Enfin, nous ne mesurons pas l'importance du contexte. Nous considérons le suicide comme un acte de désespoir profond et inébranlable. Mais est-ce le cas ? Lorsque la poétesse Sylvia Plath s'est donné la mort en 1962, elle l'a fait en mettant sa tête dans un four rempli de gaz de ville toxique, la méthode de suicide la plus courante en Angleterre à l'époque. Quelques années plus tard, l'Angleterre est passée au gaz naturel non létal et le taux de suicide a chuté. Il s'avère que la pulsion de mort est souvent liée à un moyen spécifique disponible. Si l'on supprime ce moyen, la pulsion s'estompe souvent. Il en va de même pour la criminalité. Les criminologues ont découvert que la criminalité n'est pas répartie uniformément dans une ville, mais qu'elle se concentre intensément à quelques coins de rue spécifiques. Le comportement est lié au lieu.
Ces trois principes - défaut de vérité, transparence et couplage - nous ramènent à ce bord de route au Texas.
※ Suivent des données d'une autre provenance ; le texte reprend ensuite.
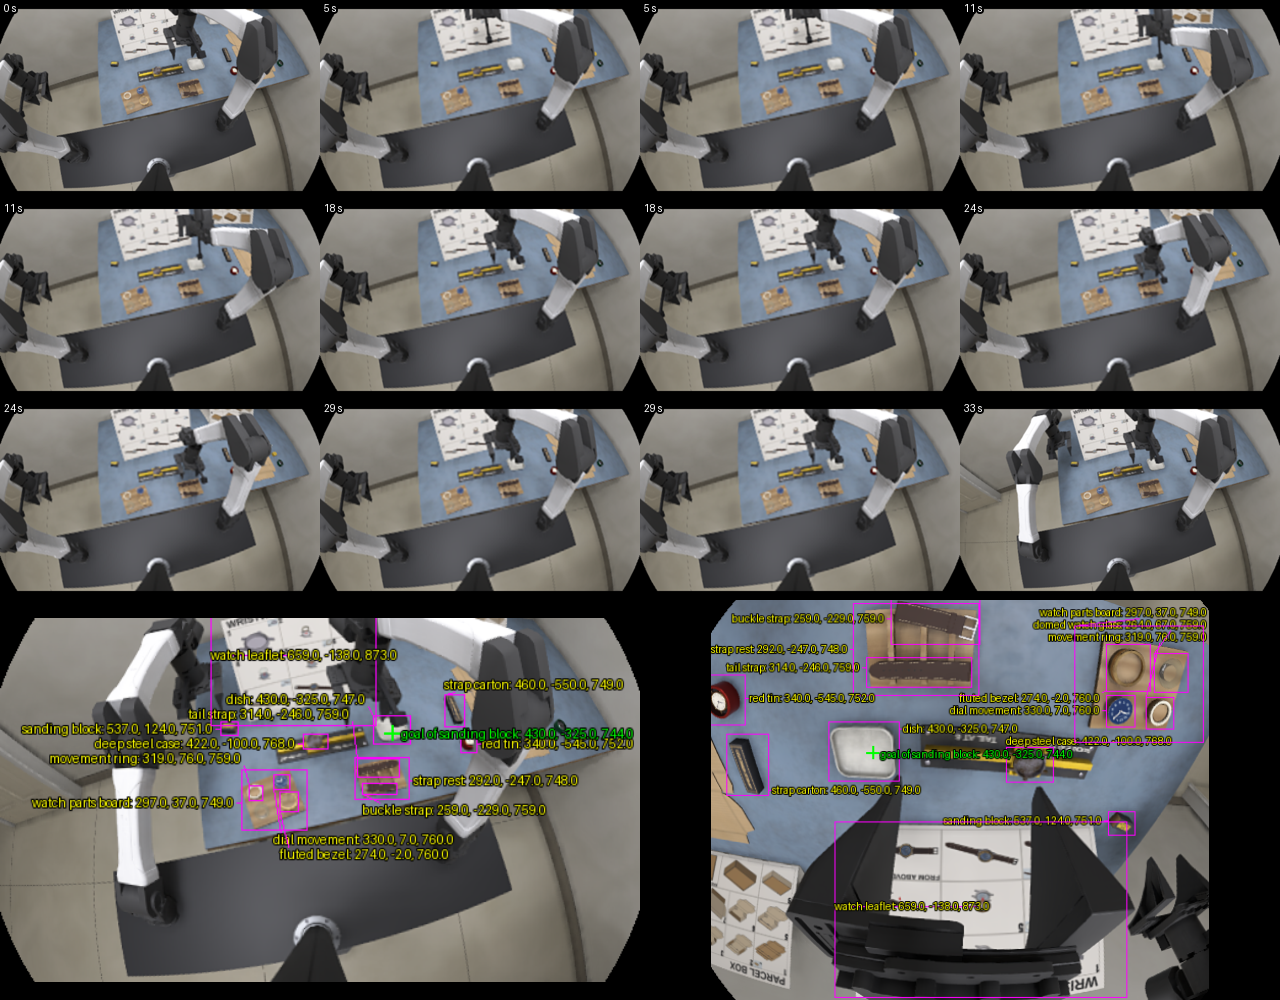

L'agent Brian Encinia était le produit d'un nouveau style de maintien de l'ordre issu des expériences de Kansas City, qui enseignait aux agents à abandonner le principe de vérité par défaut et à utiliser les contrôles routiers pour rechercher des délits plus graves. Il a été formé à rechercher les "curiosités" et à lire le comportement comme un signe d'intention. Il a vu dans l'agitation de Sandra Bland non pas la frustration compréhensible d'une femme troublée, mais le signe d'une menace. Il fonctionnait sur l'illusion de la transparence.
Pire encore, il a ignoré le contexte. La police proactive et agressive a été conçue pour les points névralgiques de la criminalité, mais Encinia patrouillait sur une route de campagne tranquille à proximité d'une université. Il utilisait un outil de lutte contre les points chauds dans un endroit froid, augmentant ainsi le risque d'un malentendu tragique. Il a vu une étrangère et, armé d'un ensemble de suppositions erronées, n'a pas réussi à la comprendre. La mort de Sandra Bland n'est pas seulement l'échec d'un policier. C'est notre échec à tous, la conséquence tragique de notre ignorance collective sur la manière de parler aux étrangers.